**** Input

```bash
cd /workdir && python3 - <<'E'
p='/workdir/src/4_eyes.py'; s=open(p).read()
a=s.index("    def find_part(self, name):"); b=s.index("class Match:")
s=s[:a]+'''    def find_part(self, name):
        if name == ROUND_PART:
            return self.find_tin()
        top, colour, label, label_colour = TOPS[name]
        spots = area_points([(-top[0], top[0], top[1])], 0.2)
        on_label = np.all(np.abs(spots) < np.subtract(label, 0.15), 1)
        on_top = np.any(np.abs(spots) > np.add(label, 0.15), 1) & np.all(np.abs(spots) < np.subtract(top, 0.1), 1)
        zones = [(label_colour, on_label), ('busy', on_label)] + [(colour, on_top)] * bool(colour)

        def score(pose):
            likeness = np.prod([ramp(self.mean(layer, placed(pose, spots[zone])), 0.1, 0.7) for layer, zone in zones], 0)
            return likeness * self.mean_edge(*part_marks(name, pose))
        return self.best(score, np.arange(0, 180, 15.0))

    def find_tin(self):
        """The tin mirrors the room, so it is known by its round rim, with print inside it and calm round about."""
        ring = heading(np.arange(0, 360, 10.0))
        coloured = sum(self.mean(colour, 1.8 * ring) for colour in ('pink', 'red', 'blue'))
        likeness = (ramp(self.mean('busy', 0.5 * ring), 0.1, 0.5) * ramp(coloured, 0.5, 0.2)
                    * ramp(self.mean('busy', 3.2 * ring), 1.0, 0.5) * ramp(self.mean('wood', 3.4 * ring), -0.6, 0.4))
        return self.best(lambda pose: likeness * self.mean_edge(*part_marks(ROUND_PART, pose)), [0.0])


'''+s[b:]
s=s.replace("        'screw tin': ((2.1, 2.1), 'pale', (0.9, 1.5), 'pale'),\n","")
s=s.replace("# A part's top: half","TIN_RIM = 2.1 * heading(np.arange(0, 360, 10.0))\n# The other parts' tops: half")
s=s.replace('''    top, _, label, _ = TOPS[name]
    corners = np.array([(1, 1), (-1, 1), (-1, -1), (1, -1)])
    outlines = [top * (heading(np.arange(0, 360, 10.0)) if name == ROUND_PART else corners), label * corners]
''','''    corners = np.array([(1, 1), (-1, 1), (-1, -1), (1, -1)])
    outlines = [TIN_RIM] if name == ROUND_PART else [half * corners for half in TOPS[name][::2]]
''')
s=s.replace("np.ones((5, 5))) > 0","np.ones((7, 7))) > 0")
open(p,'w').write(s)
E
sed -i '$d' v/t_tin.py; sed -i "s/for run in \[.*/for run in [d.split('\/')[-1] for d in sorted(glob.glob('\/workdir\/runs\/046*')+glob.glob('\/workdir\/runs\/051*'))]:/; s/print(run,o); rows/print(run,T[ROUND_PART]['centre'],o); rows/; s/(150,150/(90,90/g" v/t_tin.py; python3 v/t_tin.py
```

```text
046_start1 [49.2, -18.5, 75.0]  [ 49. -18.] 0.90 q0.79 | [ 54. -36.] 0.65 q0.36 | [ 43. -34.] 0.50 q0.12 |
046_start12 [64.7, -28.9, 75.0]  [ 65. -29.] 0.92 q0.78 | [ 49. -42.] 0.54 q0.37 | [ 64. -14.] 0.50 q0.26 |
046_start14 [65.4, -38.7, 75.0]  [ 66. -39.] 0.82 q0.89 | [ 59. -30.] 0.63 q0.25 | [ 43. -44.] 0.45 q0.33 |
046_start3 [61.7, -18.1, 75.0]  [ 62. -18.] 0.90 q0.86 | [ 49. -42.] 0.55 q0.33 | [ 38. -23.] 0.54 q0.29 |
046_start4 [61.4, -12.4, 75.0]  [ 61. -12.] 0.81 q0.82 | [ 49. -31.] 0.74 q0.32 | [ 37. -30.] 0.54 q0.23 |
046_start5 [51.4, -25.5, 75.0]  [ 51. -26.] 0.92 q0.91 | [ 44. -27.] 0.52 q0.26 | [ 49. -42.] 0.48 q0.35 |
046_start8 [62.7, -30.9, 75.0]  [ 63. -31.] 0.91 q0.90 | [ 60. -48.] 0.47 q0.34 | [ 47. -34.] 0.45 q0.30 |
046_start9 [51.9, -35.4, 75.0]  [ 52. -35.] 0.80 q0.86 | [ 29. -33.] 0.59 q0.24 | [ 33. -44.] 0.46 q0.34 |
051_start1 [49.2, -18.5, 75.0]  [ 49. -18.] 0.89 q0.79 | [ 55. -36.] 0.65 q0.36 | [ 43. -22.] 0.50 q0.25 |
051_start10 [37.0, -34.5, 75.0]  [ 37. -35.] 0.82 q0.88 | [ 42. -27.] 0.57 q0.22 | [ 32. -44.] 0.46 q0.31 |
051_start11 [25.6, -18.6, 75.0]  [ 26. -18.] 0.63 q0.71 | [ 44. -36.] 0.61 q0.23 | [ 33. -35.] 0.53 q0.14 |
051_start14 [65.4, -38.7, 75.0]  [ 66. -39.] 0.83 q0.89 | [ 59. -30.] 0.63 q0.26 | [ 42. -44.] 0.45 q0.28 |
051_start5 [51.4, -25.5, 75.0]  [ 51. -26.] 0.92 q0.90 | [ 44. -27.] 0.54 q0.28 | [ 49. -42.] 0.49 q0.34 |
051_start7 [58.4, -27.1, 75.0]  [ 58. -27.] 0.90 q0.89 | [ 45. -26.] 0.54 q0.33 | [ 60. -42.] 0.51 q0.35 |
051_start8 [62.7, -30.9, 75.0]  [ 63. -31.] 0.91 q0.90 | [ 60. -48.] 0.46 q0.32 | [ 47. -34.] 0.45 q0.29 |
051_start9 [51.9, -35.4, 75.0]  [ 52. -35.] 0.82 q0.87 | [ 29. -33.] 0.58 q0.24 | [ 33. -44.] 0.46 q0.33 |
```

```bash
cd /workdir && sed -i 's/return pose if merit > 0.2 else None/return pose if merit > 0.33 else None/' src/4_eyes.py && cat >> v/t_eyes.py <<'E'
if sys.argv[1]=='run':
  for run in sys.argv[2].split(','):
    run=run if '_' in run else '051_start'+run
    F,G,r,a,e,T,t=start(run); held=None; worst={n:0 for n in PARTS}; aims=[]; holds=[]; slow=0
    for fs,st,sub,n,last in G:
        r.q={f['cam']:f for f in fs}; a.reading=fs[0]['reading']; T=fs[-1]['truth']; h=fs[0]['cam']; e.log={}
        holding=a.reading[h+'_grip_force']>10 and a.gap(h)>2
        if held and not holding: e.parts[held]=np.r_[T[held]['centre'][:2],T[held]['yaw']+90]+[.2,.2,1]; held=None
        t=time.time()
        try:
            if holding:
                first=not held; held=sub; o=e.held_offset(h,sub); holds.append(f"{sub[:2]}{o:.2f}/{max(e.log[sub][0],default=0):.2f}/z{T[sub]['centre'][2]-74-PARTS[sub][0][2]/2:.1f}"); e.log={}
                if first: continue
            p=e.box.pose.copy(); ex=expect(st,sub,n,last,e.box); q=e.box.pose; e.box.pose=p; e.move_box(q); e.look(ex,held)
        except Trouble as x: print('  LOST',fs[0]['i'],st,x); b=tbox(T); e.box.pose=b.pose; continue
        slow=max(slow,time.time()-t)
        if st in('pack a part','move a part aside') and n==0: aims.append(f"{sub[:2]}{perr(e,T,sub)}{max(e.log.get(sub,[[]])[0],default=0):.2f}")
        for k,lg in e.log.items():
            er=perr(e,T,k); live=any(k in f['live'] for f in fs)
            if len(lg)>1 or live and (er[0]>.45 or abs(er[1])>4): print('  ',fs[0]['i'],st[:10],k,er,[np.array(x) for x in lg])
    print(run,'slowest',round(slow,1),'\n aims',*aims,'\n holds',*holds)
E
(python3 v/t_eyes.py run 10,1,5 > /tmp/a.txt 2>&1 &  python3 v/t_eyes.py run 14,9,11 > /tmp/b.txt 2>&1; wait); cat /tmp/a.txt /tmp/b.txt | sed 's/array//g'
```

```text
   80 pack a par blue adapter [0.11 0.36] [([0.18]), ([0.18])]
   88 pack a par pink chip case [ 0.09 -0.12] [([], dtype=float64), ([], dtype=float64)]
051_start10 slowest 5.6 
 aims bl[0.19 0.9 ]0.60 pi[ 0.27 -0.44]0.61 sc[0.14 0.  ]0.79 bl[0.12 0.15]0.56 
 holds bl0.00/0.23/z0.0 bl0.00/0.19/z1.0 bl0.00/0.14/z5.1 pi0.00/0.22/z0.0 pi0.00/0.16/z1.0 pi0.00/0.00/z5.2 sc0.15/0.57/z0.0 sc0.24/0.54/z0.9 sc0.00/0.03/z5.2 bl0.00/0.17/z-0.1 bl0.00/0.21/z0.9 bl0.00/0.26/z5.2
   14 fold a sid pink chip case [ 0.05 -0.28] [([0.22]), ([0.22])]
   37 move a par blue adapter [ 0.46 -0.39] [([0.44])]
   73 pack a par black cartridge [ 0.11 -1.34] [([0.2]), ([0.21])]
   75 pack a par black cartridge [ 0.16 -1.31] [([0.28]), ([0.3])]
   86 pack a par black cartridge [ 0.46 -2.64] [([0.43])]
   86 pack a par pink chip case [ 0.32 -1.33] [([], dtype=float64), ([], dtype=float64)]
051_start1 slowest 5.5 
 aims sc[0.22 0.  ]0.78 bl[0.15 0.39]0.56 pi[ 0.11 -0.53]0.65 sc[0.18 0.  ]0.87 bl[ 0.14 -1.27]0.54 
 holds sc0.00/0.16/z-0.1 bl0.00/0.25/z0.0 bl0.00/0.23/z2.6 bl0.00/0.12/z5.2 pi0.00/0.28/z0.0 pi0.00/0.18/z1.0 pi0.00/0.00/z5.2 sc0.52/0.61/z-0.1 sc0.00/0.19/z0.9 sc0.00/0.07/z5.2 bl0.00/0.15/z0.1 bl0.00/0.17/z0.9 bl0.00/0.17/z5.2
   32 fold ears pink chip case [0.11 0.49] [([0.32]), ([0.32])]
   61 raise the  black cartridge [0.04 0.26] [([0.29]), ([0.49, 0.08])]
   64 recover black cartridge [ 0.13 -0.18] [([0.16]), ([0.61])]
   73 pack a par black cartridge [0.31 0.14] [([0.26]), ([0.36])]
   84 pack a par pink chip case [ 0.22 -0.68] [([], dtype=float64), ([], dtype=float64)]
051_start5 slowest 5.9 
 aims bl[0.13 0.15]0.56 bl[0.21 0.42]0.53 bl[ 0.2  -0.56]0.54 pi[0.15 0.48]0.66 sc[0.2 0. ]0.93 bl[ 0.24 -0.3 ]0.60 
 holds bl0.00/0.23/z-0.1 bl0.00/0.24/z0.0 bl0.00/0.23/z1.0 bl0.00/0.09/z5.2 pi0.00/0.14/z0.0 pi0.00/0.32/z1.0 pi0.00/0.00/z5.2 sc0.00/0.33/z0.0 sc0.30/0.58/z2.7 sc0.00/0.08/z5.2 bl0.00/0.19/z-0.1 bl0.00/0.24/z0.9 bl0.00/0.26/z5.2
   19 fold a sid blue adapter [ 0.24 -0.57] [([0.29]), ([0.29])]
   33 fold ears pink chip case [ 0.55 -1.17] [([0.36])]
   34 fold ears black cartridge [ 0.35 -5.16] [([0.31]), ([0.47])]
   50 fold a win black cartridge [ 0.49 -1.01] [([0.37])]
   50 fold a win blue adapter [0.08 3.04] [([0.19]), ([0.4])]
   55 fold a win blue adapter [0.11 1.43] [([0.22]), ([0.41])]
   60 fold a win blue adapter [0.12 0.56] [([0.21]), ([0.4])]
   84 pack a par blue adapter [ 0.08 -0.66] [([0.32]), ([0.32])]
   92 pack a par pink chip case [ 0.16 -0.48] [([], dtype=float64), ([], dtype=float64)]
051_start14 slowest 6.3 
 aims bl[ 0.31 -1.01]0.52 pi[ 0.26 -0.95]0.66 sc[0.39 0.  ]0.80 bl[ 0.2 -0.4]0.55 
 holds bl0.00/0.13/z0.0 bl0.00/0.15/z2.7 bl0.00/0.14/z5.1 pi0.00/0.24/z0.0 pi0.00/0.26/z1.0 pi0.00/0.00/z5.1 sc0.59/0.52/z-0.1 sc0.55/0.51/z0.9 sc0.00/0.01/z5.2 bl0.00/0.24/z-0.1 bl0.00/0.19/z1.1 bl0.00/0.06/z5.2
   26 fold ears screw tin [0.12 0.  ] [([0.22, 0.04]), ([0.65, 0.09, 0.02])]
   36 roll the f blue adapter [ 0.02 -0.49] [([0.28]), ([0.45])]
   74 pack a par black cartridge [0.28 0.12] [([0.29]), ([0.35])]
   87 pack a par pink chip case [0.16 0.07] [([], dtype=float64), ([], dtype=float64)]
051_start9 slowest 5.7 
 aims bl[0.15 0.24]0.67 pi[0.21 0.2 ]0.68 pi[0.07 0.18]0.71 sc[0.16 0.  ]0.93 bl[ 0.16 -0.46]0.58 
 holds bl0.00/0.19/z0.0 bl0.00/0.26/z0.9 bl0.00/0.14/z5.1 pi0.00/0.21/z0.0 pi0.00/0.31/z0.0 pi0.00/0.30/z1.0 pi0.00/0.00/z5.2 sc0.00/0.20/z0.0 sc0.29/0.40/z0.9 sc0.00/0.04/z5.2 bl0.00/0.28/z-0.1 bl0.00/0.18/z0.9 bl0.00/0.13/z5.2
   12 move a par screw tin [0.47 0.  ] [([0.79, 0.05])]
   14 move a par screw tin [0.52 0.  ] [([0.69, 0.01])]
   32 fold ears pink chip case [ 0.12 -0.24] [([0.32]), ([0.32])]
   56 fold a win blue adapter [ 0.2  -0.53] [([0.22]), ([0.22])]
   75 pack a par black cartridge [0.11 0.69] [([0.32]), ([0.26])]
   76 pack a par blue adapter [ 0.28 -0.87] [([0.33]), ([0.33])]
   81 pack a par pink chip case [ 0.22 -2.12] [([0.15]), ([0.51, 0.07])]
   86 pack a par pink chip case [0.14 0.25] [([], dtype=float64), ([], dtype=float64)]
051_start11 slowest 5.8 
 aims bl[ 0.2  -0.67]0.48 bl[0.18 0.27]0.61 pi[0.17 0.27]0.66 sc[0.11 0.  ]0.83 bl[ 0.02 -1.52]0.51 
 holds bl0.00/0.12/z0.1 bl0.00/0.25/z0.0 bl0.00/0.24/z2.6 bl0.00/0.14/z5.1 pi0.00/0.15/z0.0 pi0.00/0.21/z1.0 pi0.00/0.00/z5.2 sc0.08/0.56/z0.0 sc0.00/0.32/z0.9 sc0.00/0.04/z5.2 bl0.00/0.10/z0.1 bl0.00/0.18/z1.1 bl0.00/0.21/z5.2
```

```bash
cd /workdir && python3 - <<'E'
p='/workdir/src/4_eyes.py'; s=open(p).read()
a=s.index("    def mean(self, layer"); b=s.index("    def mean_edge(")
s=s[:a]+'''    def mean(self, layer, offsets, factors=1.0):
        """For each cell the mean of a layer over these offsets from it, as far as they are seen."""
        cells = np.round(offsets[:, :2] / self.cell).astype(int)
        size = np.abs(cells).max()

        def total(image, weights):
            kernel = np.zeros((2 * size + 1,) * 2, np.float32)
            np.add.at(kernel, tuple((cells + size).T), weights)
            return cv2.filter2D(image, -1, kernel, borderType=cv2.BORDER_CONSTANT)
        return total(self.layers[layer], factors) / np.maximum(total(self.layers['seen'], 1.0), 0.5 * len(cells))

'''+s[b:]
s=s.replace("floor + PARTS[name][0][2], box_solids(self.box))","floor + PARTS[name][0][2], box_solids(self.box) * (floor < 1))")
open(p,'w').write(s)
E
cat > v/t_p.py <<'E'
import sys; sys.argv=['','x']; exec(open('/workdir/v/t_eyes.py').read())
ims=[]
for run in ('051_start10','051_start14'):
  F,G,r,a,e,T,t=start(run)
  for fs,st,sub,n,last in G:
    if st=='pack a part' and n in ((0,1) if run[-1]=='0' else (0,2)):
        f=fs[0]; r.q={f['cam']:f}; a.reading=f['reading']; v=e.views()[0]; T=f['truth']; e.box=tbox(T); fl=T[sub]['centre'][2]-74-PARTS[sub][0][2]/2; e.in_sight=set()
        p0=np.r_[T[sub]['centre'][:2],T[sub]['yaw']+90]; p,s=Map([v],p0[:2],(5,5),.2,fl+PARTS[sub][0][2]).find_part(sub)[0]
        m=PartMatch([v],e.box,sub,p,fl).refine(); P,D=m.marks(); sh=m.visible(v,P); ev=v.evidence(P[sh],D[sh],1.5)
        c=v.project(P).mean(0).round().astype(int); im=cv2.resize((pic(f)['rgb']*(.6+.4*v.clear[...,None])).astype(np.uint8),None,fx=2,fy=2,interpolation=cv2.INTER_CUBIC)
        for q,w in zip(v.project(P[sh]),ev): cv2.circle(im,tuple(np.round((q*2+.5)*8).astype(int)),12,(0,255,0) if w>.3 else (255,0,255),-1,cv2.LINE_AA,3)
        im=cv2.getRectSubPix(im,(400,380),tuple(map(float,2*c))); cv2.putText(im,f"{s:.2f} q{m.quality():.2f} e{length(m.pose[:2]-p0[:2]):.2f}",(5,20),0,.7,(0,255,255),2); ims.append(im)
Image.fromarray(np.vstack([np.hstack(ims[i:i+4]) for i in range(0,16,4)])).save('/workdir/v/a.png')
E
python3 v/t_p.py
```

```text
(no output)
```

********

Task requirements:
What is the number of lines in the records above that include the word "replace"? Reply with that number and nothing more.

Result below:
5